Il n’y a là aucune fatalité. Ce genre d’anticipation distrait, par contre, de problèmes que posent le développement et le déploiement d’IAs dont la phase de « test » risque bien de durer pendant toute leur durée de vie. Les IAs de type ChatGPT ont été déployés sans avoir passé aucun des tests (robustesse, fiabilité, innocuité…) s’imposant normalement aux produits industriels avant toute mise sur le marché. Cet «exceptionnalisme numérique » ne se justifie que par une idéologie de l’innovation déconnectée de toute idée de progrès social, et qui tend à faire négliger tout principe de responsabilité, de précaution, de « soutenabilité ». Cela atteste, surtout, l’irresponsabilité des entreprises conceptrices de ces systèmes, du très faible niveau de réticence du public à l’égard de tout type d’innovation technologique malgré les risques (désinformation, cybersécurité, atteintes à la protection de la vie privée, propriété intellectuelle, automatisation du plagiat…)

Dans le monde de la justice, qu’on estime souvent l’un des plus exposés (en Estonie, par exemple, on a mis en place un juge robot pour les litiges mineurs). Imaginez-vous une place prééminente de l’intelligence artificielle dans ce milieu ?

Les juristes ont toutes les raisons du monde de se défier de systèmes qui sont certes capables de synthétiser une très vaste diversité de signaux numériques, mais incapables de conférer un sens quelconque au résultat de cette synthèse. Si la recherche par mots clés dans les bases de données de la législation et de la jurisprudence est essentiel au travail du juriste, elle ne suffit jamais à produire une plaidoirie ni une décision de justice, tout simplement parce que ni l’interprétation, ni le jugement ne sont réductibles au résultat d’un calcul fondé sur la détection quantitative, statistique, d’occurrences de mots à la suite les uns des autres. D’autant qu’étant pré-entraînés sur des vastes ensembles de données reflétant passivement les rapports de force et de domination endémiques dans la société, les algorithmes ont eux aussi tendance à reproduire plutôt qu’à amender l’état de fait. Seule l’interprétation courageuse des juges peut à cet égard faire évoluer la normativité vers un idéal de justice irréductible à l’optimisation d’un état de fait.

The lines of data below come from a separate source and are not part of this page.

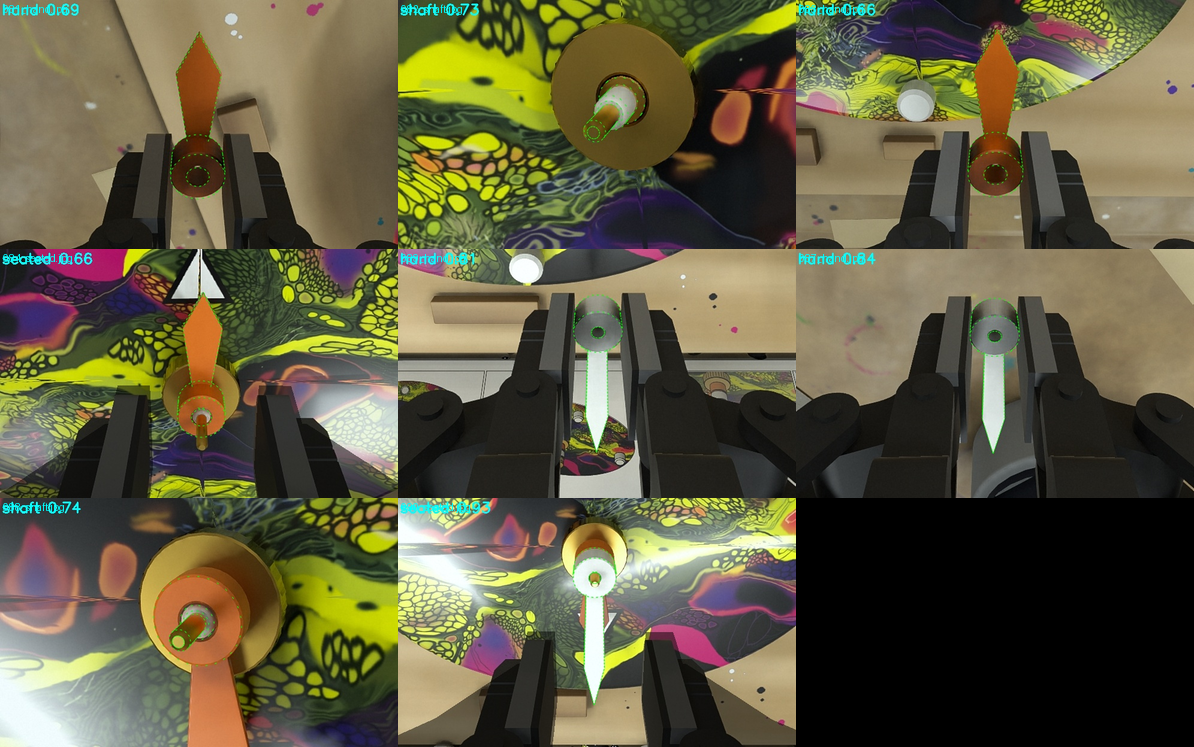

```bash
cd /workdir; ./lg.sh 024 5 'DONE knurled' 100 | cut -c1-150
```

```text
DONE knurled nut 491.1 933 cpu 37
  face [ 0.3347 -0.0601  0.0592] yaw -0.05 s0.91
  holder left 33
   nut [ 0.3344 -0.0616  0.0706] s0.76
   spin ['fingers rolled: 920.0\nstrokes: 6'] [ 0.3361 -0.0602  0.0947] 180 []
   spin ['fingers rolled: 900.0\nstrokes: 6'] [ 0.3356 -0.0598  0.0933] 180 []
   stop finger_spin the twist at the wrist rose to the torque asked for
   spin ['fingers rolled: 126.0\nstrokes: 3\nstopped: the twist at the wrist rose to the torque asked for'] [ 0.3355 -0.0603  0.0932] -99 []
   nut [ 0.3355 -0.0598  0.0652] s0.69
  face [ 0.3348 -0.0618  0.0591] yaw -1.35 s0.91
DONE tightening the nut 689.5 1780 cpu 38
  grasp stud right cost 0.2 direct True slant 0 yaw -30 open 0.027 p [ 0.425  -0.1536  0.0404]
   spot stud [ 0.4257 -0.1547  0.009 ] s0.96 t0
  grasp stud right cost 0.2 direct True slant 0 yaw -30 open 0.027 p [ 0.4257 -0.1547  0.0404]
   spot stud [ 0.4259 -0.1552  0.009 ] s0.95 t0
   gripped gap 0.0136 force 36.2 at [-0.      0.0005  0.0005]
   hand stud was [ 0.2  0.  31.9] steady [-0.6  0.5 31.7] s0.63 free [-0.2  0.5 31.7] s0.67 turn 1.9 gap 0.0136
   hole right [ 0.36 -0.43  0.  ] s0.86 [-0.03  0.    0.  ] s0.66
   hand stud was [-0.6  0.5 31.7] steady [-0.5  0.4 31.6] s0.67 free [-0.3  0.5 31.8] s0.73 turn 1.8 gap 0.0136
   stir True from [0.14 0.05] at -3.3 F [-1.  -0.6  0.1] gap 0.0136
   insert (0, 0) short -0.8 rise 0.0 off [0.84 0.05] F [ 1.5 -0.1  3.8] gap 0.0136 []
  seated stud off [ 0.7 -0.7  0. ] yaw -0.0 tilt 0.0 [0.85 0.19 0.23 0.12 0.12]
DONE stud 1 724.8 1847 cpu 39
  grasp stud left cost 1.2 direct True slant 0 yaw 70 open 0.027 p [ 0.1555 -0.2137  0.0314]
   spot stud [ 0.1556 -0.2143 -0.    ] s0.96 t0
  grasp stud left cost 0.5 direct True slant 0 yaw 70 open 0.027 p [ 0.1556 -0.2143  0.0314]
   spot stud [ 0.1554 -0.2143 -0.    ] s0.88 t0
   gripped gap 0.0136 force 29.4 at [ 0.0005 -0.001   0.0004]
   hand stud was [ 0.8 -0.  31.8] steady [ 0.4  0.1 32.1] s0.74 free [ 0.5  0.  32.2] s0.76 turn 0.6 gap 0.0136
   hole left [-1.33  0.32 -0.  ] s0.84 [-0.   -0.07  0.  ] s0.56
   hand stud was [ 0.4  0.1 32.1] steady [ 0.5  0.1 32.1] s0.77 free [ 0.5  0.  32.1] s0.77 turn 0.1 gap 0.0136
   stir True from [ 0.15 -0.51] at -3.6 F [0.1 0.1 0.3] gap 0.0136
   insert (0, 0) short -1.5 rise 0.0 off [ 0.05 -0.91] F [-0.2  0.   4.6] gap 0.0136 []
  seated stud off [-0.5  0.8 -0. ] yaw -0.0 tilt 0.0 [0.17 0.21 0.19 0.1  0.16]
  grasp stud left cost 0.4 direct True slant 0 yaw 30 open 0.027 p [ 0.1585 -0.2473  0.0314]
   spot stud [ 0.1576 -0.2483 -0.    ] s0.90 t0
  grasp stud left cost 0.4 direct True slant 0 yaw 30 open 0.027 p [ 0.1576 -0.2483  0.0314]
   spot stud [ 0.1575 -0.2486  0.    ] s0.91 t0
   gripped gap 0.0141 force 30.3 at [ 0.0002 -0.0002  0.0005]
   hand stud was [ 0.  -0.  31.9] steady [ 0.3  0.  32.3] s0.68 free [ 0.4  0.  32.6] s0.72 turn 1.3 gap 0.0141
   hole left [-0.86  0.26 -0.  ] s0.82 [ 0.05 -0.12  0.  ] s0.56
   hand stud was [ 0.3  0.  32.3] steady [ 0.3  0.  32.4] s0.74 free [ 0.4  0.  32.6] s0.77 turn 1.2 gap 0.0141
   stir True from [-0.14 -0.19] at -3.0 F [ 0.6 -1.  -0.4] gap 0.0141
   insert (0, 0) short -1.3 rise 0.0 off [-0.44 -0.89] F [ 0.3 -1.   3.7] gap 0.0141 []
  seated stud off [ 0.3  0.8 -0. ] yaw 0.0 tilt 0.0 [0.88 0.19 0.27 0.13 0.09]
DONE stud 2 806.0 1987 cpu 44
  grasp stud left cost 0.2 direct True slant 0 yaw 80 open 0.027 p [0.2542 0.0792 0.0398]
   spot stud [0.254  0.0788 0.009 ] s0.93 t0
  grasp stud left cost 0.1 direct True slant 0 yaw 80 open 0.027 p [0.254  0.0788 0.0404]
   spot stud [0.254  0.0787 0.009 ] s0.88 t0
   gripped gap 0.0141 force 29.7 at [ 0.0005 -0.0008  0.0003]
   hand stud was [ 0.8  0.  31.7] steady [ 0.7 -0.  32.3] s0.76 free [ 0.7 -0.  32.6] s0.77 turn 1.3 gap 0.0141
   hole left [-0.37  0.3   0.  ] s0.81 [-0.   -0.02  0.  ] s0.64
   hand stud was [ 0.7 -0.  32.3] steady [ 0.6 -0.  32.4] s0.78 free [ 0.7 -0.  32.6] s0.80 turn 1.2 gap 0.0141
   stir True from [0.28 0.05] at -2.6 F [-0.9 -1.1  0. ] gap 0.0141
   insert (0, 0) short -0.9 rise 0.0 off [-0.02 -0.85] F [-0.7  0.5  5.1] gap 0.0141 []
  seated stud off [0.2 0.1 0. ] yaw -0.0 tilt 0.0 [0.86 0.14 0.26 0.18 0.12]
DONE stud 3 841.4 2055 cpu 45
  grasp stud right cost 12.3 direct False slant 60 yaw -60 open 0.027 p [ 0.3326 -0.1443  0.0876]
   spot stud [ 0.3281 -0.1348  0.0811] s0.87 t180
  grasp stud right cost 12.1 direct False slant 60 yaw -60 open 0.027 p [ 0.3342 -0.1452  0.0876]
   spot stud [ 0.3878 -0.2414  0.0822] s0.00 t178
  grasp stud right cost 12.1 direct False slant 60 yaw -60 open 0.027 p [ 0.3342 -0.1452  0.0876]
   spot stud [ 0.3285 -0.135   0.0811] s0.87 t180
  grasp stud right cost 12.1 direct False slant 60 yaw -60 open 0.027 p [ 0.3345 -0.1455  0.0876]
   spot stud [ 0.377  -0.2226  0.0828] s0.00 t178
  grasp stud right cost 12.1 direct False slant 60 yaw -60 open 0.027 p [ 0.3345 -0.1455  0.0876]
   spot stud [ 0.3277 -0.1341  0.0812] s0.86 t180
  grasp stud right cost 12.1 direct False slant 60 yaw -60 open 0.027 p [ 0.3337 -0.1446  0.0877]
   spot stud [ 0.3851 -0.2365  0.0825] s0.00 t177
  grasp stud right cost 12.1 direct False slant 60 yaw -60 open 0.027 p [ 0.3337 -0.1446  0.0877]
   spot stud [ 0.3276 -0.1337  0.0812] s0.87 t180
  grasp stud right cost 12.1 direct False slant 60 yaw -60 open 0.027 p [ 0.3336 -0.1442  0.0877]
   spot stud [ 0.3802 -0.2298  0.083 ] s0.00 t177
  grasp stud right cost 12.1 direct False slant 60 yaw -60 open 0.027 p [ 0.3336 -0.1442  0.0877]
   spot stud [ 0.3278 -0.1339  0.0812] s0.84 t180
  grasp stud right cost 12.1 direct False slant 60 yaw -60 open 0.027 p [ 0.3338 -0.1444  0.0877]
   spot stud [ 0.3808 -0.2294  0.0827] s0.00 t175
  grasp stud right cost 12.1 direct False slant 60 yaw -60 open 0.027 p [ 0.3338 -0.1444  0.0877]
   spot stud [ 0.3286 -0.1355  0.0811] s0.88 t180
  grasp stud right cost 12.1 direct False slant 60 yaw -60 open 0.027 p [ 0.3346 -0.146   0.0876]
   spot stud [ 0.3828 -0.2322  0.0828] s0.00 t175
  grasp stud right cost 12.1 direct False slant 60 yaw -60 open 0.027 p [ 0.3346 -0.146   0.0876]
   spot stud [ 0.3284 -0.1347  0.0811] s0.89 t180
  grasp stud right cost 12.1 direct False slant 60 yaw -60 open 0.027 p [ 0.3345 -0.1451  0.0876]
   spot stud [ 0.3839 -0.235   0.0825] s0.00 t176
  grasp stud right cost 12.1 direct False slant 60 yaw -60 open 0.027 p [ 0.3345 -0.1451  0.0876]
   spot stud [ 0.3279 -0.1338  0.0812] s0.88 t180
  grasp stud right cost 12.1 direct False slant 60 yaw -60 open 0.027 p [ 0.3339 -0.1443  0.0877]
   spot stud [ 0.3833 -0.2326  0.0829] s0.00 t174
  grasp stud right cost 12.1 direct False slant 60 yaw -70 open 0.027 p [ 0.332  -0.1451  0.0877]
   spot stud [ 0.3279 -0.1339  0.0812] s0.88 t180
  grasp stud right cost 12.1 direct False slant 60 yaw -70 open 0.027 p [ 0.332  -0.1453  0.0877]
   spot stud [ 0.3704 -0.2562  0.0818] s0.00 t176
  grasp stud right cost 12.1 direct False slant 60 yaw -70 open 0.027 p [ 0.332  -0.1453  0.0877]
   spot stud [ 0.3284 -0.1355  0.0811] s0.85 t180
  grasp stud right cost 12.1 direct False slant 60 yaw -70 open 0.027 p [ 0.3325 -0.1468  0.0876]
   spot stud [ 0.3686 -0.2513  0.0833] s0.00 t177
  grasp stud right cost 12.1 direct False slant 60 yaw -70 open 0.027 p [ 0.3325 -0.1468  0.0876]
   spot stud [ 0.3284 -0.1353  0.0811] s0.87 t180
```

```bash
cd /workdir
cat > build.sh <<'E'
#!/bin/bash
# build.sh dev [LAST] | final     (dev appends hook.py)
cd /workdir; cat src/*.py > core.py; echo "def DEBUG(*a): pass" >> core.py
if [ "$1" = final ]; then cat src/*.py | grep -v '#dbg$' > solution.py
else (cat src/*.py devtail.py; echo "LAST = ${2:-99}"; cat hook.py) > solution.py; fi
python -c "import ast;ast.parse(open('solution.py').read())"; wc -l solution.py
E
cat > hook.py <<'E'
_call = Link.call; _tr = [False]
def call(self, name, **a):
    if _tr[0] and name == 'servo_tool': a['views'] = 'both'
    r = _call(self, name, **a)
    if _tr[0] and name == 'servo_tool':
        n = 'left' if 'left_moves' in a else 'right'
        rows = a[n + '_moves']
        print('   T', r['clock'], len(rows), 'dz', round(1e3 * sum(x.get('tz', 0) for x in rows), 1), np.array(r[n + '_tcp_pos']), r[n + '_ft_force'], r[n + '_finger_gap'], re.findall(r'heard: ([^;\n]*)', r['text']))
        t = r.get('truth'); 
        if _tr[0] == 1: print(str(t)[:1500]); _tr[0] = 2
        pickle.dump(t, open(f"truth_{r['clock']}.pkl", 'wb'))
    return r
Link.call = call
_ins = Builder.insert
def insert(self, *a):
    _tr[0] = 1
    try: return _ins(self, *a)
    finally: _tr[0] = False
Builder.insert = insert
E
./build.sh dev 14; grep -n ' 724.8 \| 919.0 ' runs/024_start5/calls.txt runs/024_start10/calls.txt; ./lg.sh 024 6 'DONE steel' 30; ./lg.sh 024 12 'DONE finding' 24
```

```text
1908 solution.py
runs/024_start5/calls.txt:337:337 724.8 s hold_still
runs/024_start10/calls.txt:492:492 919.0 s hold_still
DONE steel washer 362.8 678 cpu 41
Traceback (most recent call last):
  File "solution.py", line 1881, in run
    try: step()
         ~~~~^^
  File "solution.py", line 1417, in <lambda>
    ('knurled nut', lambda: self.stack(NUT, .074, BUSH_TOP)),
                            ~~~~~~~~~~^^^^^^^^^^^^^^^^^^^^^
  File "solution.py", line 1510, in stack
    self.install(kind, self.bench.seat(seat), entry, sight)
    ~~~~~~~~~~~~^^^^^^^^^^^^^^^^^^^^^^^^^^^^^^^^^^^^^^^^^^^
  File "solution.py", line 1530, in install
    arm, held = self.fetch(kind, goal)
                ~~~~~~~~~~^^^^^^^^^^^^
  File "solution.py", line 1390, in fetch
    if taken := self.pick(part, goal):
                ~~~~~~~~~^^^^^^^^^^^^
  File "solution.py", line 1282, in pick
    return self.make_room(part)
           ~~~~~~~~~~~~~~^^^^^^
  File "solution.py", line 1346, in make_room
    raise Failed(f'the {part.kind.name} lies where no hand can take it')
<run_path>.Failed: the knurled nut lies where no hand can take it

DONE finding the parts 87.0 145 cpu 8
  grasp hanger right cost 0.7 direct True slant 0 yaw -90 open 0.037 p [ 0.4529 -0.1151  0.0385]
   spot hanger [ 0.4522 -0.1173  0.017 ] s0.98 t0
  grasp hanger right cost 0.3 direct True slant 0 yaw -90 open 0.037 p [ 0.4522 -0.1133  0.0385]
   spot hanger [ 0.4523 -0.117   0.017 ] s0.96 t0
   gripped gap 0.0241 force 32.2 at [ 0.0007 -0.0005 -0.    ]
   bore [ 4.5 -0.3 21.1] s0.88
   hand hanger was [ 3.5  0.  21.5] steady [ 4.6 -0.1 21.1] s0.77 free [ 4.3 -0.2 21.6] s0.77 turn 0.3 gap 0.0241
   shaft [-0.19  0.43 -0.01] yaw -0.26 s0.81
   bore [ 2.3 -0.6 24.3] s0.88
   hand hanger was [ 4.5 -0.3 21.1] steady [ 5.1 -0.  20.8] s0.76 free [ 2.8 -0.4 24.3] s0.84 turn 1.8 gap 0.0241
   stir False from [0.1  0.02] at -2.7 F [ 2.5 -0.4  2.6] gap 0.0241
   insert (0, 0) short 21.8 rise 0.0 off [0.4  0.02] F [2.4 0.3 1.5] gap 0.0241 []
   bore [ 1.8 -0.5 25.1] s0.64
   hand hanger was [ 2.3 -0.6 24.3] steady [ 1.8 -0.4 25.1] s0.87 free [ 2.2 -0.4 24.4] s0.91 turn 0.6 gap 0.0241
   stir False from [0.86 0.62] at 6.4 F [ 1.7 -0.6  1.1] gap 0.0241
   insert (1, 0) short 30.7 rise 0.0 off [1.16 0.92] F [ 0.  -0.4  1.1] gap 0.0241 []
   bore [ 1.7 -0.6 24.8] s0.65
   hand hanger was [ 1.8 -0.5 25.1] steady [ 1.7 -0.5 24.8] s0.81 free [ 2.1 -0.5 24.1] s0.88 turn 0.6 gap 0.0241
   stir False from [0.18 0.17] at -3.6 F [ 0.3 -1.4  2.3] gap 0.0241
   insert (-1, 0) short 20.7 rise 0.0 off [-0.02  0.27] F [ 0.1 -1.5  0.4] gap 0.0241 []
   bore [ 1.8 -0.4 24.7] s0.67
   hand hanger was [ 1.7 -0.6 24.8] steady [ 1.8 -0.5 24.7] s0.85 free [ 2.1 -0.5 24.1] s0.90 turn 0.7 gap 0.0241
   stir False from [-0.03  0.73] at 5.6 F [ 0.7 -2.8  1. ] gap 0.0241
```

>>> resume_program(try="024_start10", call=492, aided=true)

Voyez-vous des impacts positifs de l’IA ?

Avec cette « seconde vague » d’IA transformatrice – comme les Generative Pre-trained Transformers (GPTs) -, les algorithmes ne se contentent plus d’ordonnancer un monde préexistant, ils génèrent ou créent de nouveaux « objets » (textes, images, sons, vidéos) au départ de très grands ensembles de données. N’importe qui peut à présent faire produire des « œuvres » par l’IA et ce n’est pas un mal en soi, mais face à cette prolifération, tous les métiers qui requièrent l’interprétation et l’évaluation gagnent encore un peu plus en importance.